Call for improvements

The management may consider other management actions such as posting and training for the civil servants concerned. Counselling, monitoring and offer of assistance will be provided to substandard performers by their order to achieve timely improvements, the above measures will be introduced during the appraisal period, rather than waiting until the year-end appraisal .

No specific statistics on counselling and guidance to substandard performers were recorded as this is part of the daily staff management and will be conducted if necessary .

Removal by administrative procedures

There are well-established procedures to facilitate the removal of civil servants who underperforms persistently.

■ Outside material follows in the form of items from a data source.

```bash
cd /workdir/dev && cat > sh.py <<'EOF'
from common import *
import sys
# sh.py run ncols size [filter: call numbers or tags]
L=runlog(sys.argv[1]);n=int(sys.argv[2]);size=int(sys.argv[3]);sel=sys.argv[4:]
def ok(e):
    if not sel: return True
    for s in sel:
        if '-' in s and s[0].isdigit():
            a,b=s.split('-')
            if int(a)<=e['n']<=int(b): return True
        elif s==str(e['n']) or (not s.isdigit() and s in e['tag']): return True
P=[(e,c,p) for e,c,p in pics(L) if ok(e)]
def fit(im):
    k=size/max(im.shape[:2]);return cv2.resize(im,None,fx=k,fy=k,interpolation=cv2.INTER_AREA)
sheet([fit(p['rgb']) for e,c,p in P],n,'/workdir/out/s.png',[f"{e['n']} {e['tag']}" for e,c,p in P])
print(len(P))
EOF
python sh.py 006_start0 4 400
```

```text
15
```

If civil servants persistently put up substandard work and remain unable to make marked improvements, the Government may compulsorily retire them in the public interest under section 12 of the Public Service (Administration) Order for a specific observation period. The Government can also retire a civil servant without setting an observation period if it considers it in the public interest to do so .

The relevant administrative procedures can be broadly categorised into three phases:

Phase 1: Management action

When an underperforming civil servant is identified, the management concerned must first advise and counsel him or her, and try to help him or her reach the expected standard of performance.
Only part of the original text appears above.